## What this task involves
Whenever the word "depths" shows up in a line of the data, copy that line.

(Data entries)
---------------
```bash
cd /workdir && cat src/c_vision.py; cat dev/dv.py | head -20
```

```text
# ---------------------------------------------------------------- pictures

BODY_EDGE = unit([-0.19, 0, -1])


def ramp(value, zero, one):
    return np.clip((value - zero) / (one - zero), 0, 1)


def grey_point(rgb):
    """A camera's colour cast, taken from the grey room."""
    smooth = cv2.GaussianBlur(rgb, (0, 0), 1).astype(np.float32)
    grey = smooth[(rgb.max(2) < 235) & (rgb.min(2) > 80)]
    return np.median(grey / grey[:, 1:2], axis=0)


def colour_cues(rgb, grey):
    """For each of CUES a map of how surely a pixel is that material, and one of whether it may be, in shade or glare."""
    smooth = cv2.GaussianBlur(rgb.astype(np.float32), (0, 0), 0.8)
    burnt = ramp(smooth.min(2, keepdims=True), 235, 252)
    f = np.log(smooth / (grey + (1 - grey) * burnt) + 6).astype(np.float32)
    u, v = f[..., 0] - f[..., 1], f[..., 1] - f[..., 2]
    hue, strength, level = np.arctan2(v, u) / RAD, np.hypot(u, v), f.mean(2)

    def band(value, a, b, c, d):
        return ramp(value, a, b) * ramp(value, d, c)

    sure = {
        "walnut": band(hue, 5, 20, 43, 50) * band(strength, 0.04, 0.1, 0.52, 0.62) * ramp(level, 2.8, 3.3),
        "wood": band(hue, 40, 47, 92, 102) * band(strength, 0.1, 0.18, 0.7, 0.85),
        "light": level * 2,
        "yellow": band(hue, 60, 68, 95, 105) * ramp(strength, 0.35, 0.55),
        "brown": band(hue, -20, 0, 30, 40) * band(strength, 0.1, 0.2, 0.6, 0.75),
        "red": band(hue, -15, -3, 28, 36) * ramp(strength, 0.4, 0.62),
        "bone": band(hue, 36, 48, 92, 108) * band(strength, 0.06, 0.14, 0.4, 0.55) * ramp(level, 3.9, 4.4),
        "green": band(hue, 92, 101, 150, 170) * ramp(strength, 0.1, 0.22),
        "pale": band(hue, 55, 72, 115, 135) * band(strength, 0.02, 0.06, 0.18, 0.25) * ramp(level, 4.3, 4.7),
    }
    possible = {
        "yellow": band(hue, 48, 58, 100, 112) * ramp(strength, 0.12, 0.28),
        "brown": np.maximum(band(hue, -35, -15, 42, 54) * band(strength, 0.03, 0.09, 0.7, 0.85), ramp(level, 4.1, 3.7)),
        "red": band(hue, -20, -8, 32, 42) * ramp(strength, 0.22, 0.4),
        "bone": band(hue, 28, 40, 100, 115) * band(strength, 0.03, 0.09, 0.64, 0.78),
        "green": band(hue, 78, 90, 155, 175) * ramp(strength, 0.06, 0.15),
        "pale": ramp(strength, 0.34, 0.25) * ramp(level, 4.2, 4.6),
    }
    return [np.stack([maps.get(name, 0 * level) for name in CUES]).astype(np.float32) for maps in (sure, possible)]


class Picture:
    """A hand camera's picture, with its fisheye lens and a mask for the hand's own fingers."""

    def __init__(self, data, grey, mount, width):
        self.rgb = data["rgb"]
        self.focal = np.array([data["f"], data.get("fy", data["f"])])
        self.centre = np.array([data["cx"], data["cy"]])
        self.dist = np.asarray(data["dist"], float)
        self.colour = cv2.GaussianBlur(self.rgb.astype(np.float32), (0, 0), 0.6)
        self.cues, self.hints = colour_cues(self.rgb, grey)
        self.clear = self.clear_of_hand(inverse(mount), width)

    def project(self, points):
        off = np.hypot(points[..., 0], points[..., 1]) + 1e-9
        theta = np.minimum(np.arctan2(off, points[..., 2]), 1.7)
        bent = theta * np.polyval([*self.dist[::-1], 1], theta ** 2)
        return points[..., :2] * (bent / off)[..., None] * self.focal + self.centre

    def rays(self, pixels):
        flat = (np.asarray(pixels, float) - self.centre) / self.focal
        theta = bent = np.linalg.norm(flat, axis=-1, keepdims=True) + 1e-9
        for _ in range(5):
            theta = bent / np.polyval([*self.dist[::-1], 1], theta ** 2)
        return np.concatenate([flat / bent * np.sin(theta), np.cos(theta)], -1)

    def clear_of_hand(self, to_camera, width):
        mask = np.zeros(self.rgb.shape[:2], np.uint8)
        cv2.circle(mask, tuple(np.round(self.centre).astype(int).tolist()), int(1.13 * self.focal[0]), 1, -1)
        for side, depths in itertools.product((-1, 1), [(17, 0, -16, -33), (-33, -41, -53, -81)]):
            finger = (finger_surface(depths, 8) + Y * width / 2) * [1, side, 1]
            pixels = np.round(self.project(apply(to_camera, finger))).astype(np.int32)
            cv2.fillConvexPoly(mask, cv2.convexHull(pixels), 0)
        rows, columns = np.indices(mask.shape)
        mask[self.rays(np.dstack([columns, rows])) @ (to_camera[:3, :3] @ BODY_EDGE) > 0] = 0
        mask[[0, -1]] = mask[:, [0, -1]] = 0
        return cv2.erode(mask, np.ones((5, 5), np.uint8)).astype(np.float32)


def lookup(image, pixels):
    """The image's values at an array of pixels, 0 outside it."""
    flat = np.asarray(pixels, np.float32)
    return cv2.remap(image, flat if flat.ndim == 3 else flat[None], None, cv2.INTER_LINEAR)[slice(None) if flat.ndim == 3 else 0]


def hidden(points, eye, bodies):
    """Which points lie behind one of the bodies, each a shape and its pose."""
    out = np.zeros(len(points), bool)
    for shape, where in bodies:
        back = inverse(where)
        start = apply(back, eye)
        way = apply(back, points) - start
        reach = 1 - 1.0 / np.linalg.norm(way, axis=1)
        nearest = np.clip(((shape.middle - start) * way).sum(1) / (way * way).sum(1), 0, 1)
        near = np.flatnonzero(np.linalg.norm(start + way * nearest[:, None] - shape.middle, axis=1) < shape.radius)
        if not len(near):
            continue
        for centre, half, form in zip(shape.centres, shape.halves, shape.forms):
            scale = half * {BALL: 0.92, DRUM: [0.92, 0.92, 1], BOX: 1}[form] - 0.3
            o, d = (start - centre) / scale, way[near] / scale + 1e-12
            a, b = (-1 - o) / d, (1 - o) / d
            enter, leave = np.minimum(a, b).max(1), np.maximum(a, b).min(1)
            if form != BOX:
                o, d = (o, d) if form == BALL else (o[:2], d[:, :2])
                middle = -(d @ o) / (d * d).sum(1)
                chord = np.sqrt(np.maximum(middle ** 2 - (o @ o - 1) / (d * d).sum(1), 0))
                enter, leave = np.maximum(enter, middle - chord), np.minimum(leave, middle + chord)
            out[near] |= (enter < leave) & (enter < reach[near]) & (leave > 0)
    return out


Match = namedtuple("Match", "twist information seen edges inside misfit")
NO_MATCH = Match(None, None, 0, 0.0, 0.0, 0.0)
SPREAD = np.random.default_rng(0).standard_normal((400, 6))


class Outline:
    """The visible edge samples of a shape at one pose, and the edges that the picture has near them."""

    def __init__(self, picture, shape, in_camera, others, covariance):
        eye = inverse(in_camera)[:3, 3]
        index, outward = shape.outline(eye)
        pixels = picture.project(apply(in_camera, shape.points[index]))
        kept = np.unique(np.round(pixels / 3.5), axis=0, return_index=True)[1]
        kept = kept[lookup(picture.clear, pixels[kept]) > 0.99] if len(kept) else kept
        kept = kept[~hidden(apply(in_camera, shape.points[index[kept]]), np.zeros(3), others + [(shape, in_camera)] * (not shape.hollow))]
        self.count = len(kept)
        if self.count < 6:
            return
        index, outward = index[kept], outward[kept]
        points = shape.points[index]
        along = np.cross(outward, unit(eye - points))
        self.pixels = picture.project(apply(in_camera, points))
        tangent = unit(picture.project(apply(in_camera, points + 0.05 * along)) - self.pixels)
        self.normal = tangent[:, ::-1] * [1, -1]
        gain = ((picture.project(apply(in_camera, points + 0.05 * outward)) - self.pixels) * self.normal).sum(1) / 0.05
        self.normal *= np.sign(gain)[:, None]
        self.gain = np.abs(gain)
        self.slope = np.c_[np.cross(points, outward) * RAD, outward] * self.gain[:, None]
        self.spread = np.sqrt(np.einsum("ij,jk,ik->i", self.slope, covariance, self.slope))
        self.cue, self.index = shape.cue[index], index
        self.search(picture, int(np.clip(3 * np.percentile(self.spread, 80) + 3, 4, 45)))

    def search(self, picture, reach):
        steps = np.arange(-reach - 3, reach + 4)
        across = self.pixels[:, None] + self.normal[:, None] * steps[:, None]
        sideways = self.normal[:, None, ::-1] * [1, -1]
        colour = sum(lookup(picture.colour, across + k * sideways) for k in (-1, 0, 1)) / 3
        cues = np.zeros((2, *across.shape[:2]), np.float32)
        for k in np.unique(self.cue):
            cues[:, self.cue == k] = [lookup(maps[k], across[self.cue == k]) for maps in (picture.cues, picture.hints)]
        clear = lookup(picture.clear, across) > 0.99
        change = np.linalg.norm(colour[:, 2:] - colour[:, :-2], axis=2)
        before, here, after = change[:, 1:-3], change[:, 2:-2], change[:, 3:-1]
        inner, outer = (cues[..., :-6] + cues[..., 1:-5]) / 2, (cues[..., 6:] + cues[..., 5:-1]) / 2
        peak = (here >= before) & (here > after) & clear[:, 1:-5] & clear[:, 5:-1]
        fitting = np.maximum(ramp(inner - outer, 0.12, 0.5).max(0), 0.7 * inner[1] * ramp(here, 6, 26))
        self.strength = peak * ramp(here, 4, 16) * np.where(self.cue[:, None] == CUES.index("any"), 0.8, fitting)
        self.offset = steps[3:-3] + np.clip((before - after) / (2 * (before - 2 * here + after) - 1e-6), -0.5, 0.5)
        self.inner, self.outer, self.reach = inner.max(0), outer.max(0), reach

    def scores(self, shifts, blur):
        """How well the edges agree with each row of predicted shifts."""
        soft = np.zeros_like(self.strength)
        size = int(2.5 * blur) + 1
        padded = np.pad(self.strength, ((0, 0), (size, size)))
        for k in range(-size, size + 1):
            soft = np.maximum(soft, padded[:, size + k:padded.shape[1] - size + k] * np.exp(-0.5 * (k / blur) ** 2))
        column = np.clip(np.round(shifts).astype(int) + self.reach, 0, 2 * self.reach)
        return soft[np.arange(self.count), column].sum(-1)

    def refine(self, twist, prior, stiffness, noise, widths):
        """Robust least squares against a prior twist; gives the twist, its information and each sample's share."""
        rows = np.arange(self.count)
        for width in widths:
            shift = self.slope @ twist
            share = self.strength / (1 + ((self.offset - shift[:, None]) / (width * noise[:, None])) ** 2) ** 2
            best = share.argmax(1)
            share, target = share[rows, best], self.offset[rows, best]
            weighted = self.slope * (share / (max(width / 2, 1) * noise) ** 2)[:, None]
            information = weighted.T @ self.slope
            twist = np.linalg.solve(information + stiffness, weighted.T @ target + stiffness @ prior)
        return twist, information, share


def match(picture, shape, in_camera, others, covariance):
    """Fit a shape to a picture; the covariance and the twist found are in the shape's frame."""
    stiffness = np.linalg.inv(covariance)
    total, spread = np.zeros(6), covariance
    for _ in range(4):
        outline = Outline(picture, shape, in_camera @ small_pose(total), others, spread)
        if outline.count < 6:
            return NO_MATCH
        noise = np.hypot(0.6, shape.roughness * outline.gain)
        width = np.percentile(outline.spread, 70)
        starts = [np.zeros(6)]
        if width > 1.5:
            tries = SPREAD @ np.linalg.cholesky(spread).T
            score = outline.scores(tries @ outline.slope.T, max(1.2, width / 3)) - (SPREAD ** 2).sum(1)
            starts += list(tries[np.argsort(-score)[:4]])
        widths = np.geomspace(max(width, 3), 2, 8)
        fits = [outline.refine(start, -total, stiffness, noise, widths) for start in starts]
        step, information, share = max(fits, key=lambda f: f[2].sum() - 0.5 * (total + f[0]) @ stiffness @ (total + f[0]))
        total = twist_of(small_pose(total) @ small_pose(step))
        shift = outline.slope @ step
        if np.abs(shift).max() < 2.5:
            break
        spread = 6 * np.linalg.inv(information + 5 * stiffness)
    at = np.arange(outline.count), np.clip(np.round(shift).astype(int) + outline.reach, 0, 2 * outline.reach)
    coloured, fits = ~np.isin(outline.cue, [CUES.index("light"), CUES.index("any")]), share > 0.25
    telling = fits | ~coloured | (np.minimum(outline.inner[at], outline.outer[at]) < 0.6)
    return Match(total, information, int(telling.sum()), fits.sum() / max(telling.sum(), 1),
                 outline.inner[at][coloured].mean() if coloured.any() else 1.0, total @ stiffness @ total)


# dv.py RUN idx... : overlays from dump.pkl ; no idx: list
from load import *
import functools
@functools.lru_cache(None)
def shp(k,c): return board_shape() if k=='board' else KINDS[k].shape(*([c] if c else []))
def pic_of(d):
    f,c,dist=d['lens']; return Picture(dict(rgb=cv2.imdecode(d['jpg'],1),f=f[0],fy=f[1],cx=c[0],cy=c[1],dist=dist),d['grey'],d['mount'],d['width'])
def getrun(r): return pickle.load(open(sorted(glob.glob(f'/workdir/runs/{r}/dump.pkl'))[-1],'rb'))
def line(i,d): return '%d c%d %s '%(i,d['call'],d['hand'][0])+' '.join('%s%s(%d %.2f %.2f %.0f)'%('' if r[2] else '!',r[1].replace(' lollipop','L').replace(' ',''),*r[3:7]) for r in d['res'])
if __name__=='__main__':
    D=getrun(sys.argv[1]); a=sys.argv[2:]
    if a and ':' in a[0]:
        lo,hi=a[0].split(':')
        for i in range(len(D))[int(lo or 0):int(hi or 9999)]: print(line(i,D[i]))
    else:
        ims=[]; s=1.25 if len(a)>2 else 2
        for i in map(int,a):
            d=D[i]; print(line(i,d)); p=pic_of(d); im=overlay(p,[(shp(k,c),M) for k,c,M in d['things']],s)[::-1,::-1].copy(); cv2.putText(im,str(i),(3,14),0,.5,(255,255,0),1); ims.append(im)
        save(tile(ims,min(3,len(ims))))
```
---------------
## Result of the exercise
        for side, depths in itertools.product((-1, 1), [(17, 0, -16, -33), (-33, -41, -53, -81)]):
            finger = (finger_surface(depths, 8) + Y * width / 2) * [1, side, 1]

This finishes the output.